State law says marriages must be performed by a judge or retired judge, or by an ordained or authorized preacher, minister or priest, or other ecclesiastical dignitary authorized by the church, or a rabbi. State law also makes provisions for religious groups that do not have ordained ministers, such as Quakers and Mormons.

[Coordinator of the Tulsa Coalition of Reason Bill] Dusenberry said when he contacted the state about it, he was told Oklahoma has county option on who may conduct weddings, so he went to the county.

Jason Jones, supervisor of the Family Division in the Court Clerk’s Office, said the three Freedom From Religion Foundation applicants presented letters stating they had met that organization’s requirements for performing marriages.

“That’s good enough for us to issue the license,” Jones said. “We don’t police that.”

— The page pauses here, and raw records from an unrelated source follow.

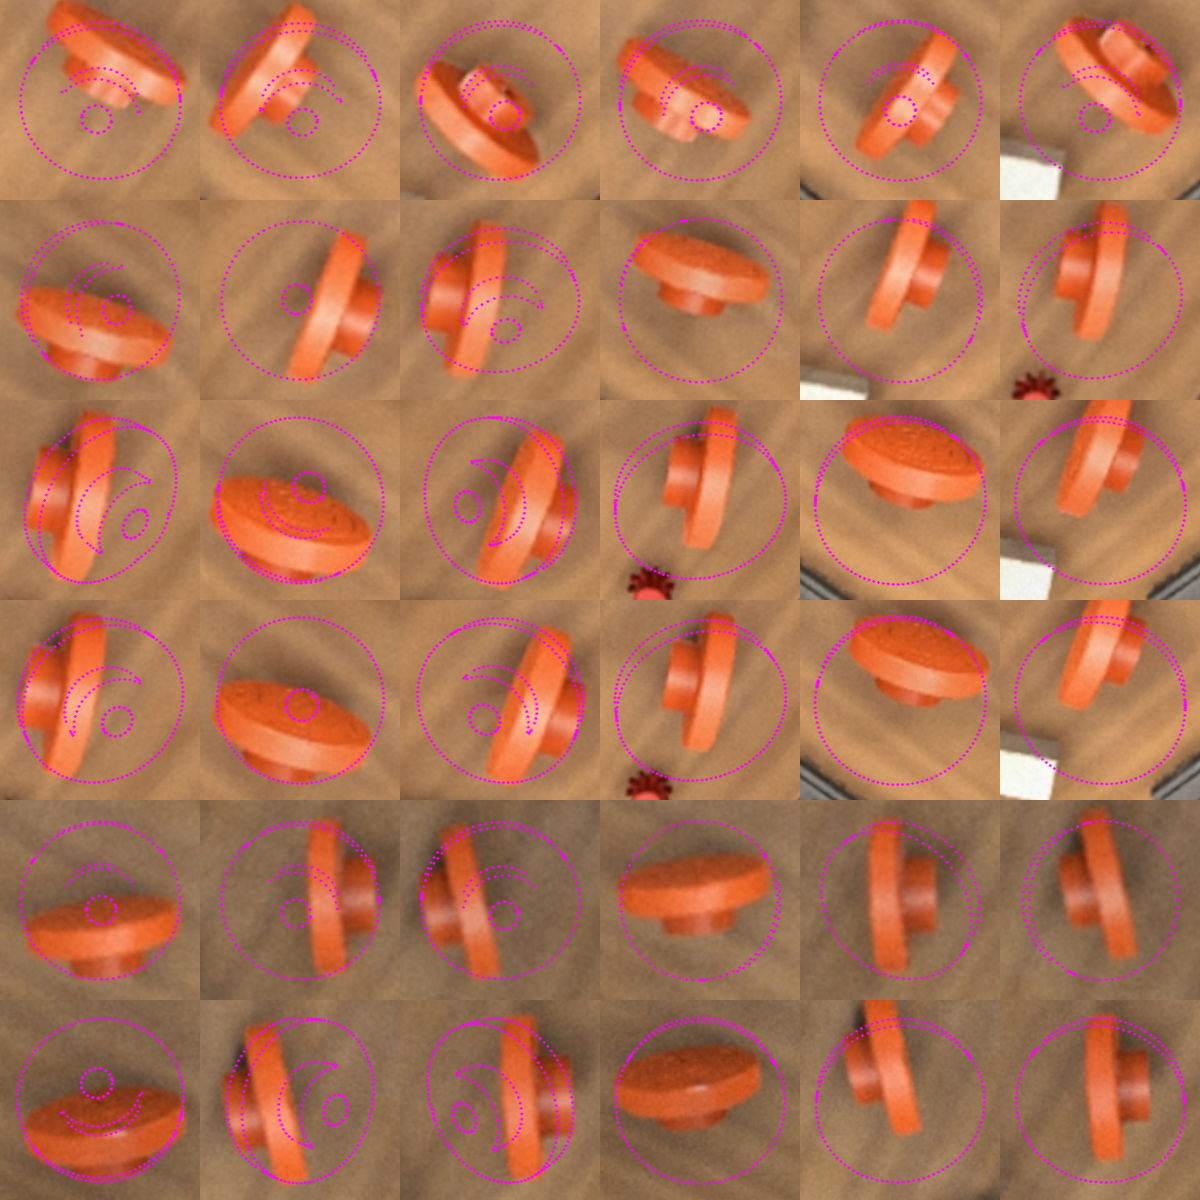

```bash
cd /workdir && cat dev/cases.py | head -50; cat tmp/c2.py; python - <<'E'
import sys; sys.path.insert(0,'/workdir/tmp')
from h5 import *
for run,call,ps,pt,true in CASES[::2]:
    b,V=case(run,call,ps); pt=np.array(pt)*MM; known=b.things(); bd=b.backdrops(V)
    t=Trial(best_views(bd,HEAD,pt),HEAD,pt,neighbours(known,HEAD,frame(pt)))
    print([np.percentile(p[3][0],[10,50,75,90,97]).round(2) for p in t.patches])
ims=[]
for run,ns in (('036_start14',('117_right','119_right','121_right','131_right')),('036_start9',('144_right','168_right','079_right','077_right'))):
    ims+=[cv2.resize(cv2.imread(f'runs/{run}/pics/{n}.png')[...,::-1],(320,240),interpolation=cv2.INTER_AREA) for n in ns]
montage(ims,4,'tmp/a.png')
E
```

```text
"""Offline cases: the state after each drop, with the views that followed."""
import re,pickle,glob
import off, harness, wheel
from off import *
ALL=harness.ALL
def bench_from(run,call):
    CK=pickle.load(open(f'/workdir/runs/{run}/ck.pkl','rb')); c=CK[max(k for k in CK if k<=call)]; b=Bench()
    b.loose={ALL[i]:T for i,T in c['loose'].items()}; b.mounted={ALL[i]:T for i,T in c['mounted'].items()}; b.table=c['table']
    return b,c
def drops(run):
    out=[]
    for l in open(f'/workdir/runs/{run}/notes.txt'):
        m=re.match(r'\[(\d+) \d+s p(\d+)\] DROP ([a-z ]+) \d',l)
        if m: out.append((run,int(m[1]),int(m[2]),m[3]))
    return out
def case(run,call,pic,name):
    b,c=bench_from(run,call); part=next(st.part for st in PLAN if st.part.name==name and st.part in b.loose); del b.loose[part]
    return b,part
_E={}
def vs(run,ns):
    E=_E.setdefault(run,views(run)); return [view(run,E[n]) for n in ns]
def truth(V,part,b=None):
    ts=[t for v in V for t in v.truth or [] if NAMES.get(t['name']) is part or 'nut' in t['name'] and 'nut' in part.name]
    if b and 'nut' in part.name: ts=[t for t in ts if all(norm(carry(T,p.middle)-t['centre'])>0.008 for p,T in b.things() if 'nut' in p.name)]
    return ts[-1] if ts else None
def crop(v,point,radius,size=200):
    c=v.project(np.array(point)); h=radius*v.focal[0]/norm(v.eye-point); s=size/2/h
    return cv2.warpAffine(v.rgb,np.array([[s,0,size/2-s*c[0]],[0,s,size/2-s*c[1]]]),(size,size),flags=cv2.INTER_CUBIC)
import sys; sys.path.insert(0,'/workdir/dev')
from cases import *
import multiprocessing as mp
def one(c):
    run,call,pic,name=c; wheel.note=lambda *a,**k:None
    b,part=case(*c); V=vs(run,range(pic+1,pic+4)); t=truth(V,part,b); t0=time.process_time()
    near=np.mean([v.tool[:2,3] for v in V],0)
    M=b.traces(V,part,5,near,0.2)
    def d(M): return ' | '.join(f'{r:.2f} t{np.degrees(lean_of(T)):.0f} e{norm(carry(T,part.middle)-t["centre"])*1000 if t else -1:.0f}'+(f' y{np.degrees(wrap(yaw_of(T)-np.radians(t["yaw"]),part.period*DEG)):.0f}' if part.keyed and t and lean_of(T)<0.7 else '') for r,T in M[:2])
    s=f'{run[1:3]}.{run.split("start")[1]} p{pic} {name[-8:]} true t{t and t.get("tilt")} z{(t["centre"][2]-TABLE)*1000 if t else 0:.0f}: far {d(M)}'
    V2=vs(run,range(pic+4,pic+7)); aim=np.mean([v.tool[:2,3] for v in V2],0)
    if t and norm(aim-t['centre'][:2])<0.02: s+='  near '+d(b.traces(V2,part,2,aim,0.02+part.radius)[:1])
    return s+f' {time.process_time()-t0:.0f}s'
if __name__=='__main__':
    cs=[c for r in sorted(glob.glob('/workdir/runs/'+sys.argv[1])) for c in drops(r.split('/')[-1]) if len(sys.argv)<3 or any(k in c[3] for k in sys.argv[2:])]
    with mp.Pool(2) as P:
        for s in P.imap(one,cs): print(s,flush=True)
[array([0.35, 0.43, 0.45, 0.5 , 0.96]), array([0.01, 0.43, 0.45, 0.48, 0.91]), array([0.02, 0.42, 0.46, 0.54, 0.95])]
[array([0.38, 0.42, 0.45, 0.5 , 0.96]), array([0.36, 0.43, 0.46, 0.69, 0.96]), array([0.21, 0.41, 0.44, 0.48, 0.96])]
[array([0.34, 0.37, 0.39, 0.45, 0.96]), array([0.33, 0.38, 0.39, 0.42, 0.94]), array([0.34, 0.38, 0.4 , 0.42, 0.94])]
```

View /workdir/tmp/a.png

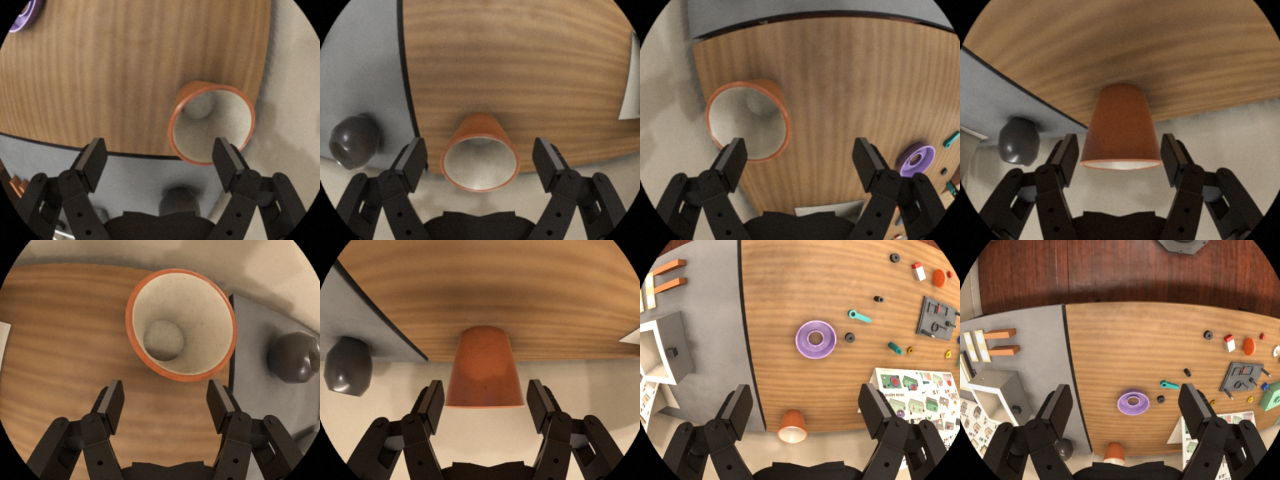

Dusenberry said the Freedom from Religion Foundation has developed an application process for prospective celebrants that includes such requirements as having read 10 free-thought books; reading a newspaper or news magazine regularly; traveling outside Oklahoma at least three times; and being in love at least three times. He said the requirements are flexible.

The application process also includes a multiple-choice test that asks about the reliability of Fox News, and whether the Bible is ancient mythology, among other things.

I love that. It’s not all that serious of an application, as it shouldn’t be. The notion that someone has the “power” to wed a couple is silly. But since you do have to jump through a few hoops, FFRF wants to make sure you’re an ethical, educated person who’s experienced life.

Here’s the actual “examination” for prospective celebrants (PDF):

Tulsa County FFRF Celebrant Candidate Application

To apply to become a “Tulsa County FFRF Celebrant” a Celebrant candidate must:

(a) Be a member of FFRF;

(b) Be a college graduate, or, over 25-years of age;

(c) Have read ten “freethought-related” books acceptable to the FFRF Celebrant Committee

(d) Demonstrate an awareness of Oklahoma marriage laws and regulations.

(e) Pass a “Tulsa County FFRF Celebrant” examination;

(f) Read a daily newspaper, or weekly news magazine, on a regular basis;

(g) Never have been convicted of a crime involving moral turpitude;

(h) Have been in love, at least three times;

(i) Have been self-sufficient, for at least three years;

(j) Have traveled outside of Oklahoma, at least three times;

(k) Be familiar with at least three different religious/philosophical organizations;

Couples applying to be married, by a “Tulsa County FFRF Celebrant” must:

(a) Submit and discuss, with the Celebrant, the couples combined income-based budget;

(b) Promise to not allow any of their children to be religiously or philosophically brainwashed;

(c) Be at least, 25-years of age; or, college graduates; or, be able to convince the FFRF Celebrant that both members requesting the marriage, have obtained adult maturity.

(d) Agree to a ‘comprehensive’ prenuptial agreement

You can disagree about certain points there, but the main thing to note is that it’s easy for most atheists to “pass” the test and it means that an atheist couple getting married doesn’t have to get a religious person to conduct their ceremony — and they don’t have to search high and low for a Humanist Celebrant.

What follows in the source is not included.